Regarding the current conflict in Uttar Pradesh, there is no justice in forcing farmers to sell land at Rs 850/sq.m. and allowing a private contractor to make Rs 30,000/sq.m. This is outright loot—another 2G in the making. The protesting farmers insist they had no idea that their lands were being used to build townships—an enterprise that could easily have been conducted in non-fertile, degraded lands elsewhere, and not alongside the Yamuna.

Equally pertinent is the traditional farmer wisdom that land alone protects the family from starvation. Compensation disappears easily in fixing the roof, paying engineering college fees, or getting a daughter married. Worse, as most village land is the joint property of an extended family, the division of monetary compensation leaves them with nothing.

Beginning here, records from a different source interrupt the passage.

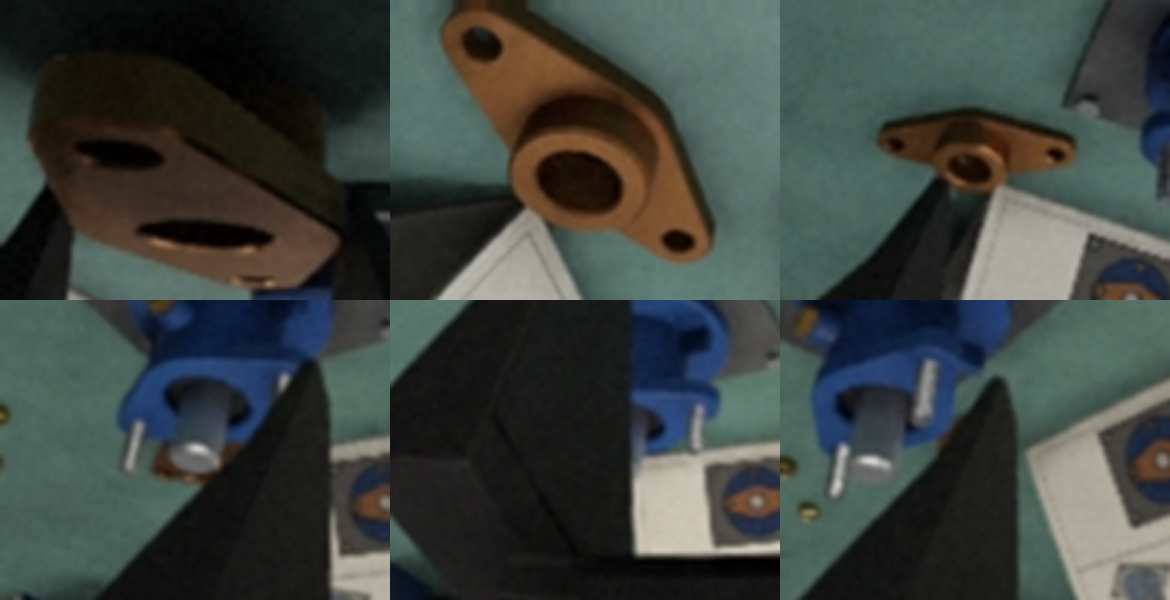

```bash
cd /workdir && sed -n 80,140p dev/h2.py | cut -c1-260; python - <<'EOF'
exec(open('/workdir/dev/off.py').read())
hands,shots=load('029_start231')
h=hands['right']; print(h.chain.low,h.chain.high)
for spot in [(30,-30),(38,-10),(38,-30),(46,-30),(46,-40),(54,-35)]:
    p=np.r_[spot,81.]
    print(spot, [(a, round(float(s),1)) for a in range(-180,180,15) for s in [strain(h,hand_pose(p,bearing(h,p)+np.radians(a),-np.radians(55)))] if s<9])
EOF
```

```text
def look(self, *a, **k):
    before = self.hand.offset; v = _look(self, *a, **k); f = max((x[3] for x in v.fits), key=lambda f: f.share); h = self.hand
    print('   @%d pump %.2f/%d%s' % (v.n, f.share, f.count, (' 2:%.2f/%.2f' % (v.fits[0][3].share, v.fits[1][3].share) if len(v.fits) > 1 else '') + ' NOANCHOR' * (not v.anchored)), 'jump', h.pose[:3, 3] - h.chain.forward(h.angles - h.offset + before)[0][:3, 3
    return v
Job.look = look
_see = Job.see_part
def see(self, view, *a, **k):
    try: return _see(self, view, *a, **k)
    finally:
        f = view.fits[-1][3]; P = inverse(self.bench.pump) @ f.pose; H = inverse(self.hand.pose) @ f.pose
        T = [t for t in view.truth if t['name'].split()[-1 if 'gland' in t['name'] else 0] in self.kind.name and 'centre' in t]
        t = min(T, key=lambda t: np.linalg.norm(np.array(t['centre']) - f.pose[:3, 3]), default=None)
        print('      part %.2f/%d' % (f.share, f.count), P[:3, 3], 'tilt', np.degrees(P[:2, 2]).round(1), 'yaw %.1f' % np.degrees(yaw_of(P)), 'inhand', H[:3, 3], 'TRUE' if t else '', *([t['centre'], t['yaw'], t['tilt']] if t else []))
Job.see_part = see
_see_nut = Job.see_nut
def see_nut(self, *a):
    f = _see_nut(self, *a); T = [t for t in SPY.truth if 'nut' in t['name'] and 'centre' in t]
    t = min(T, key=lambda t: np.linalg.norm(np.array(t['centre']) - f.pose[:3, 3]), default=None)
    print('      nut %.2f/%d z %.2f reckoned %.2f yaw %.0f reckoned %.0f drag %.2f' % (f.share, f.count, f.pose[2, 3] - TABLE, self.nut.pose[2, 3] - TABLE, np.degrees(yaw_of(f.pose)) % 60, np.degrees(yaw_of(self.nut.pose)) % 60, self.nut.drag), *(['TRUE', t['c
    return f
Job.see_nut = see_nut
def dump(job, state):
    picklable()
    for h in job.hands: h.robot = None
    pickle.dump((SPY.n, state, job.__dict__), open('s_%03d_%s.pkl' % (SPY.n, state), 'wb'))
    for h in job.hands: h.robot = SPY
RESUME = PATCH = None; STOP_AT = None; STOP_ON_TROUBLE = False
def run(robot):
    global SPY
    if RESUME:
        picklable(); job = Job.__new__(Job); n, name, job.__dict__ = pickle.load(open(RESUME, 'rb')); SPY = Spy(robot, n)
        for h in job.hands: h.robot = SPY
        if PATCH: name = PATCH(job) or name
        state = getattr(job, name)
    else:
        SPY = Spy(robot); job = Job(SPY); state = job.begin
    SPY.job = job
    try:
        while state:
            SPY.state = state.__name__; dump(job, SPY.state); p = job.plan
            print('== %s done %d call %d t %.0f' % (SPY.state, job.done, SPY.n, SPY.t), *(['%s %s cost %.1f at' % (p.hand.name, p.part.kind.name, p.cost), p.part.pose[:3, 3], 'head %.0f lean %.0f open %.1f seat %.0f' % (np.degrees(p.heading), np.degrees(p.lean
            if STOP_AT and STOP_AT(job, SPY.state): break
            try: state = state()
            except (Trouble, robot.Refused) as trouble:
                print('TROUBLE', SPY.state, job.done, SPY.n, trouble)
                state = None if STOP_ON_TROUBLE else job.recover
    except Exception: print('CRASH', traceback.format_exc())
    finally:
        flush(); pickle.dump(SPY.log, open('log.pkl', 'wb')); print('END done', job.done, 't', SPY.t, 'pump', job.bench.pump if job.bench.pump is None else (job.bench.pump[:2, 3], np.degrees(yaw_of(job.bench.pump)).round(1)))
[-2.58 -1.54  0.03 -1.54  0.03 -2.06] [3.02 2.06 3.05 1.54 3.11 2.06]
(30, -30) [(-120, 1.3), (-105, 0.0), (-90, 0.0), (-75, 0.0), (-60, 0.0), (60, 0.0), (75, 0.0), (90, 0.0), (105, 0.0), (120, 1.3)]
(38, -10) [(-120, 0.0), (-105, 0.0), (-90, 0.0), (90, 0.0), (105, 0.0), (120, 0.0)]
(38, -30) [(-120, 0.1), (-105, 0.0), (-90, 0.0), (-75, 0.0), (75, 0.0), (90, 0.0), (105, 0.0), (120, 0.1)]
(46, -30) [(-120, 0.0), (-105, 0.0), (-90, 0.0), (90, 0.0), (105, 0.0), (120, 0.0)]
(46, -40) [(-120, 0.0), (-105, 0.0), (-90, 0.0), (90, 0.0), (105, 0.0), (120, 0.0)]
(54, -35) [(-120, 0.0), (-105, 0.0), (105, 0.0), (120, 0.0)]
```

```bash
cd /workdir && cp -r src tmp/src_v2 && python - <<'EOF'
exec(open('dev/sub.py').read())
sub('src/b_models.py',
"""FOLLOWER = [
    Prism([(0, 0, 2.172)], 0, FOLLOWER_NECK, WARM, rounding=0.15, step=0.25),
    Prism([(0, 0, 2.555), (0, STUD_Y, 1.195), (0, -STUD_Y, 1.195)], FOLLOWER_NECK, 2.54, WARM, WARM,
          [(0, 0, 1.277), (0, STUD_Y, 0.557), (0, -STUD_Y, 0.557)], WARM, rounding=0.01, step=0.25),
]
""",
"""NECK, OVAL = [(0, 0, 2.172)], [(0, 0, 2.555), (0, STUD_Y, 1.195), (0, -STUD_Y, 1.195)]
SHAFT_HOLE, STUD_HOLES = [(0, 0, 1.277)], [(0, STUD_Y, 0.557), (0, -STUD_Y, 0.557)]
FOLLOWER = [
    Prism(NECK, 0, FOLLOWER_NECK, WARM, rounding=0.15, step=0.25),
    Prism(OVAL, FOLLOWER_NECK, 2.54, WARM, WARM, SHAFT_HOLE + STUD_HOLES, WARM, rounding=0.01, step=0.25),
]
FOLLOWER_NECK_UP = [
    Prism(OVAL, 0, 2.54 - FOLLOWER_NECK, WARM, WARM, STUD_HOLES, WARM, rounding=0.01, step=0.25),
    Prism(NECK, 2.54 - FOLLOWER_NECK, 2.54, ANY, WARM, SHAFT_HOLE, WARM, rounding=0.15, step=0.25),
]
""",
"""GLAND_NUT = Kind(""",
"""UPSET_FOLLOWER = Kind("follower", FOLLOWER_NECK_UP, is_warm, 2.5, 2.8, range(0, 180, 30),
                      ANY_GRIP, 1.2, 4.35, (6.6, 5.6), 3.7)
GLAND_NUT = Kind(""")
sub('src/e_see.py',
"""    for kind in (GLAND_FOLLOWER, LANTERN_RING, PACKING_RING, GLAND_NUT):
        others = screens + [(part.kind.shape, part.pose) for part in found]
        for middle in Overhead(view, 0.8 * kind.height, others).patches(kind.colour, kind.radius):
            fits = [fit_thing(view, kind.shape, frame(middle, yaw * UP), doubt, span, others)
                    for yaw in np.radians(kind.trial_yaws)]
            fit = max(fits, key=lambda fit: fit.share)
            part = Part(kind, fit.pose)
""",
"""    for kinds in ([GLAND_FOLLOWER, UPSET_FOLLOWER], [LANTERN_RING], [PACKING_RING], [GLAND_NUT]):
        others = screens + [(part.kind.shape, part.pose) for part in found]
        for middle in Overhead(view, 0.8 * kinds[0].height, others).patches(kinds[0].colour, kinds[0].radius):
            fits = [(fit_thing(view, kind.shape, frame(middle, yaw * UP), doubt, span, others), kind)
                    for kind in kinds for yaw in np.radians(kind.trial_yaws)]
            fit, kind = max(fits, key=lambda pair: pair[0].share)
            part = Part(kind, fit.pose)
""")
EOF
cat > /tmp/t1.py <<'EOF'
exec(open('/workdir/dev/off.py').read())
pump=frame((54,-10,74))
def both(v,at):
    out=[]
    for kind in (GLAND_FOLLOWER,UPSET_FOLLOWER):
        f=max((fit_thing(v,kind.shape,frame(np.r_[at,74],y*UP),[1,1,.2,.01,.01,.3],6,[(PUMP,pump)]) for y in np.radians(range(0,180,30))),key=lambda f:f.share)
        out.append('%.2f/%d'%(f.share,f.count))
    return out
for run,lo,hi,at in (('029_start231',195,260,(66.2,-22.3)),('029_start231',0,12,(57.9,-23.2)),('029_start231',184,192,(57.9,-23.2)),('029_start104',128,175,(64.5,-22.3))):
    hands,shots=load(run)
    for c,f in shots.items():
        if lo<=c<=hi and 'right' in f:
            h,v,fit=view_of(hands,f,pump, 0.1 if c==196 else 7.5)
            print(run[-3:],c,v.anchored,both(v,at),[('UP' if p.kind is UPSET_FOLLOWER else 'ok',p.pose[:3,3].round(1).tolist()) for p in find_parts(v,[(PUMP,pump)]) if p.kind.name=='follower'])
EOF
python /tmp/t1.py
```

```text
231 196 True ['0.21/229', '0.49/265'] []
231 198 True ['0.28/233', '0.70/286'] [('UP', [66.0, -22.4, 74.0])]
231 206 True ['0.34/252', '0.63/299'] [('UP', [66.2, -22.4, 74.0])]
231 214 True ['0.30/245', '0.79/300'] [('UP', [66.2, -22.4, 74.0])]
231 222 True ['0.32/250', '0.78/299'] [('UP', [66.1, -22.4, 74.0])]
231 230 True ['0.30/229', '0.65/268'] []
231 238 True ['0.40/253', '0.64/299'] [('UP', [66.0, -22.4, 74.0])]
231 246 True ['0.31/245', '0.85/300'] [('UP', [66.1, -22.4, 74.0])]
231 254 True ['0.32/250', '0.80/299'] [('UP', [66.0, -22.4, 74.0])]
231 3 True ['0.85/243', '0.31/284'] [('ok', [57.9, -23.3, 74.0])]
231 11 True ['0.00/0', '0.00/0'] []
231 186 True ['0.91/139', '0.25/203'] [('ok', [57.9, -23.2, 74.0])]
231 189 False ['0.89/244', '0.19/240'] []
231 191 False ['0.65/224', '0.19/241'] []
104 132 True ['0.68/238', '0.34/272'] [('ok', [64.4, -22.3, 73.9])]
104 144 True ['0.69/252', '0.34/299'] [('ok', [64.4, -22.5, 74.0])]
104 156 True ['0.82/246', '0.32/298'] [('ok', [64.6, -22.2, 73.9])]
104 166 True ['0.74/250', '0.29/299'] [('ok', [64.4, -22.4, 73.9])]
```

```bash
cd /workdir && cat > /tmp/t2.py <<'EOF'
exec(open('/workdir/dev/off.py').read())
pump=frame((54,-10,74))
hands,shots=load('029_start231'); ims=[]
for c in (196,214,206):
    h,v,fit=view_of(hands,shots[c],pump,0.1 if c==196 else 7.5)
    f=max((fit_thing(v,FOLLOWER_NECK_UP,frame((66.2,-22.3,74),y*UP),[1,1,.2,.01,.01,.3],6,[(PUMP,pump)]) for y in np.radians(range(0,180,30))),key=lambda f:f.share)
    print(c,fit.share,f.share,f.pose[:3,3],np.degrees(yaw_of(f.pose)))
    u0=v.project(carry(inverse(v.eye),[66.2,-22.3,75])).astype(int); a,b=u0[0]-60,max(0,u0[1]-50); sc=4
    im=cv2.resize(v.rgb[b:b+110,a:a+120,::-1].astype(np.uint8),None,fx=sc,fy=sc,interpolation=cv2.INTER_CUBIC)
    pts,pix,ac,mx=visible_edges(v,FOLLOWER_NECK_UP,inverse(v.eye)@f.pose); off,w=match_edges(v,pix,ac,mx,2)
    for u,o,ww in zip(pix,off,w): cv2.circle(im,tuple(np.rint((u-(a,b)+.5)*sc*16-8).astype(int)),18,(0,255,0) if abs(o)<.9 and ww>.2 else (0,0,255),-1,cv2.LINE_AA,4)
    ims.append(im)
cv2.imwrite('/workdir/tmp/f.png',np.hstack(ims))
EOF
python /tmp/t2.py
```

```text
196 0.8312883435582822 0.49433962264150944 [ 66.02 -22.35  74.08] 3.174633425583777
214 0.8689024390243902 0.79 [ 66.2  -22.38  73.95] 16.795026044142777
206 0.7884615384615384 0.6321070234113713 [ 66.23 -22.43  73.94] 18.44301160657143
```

The silver lining in the high drama at Bhatta-Parsaul, Greater Noida, was Ms Mayawati’s agility in disproving Amethi MP Rahul Gandhi’s allegation before the Prime Minister that 74 persons had been burnt alive in 70-feet-wide ash mounds, women raped, and houses set on fire by the UP Police. The UP Chief Minister called the Central Forensic Science Laboratory to take samples for testing; the media rushed to the affected village but could not substantiate the story. Soon the CFSL said the ash was burnt cowdung—no bones, no explosives! A red-faced Congress had to deny the scandal as a media ‘misquote’ two days later, but by then the PM-in-waiting had nixed his claim to the august office. Dr Manmohan Singh must be enjoying a quiet laugh.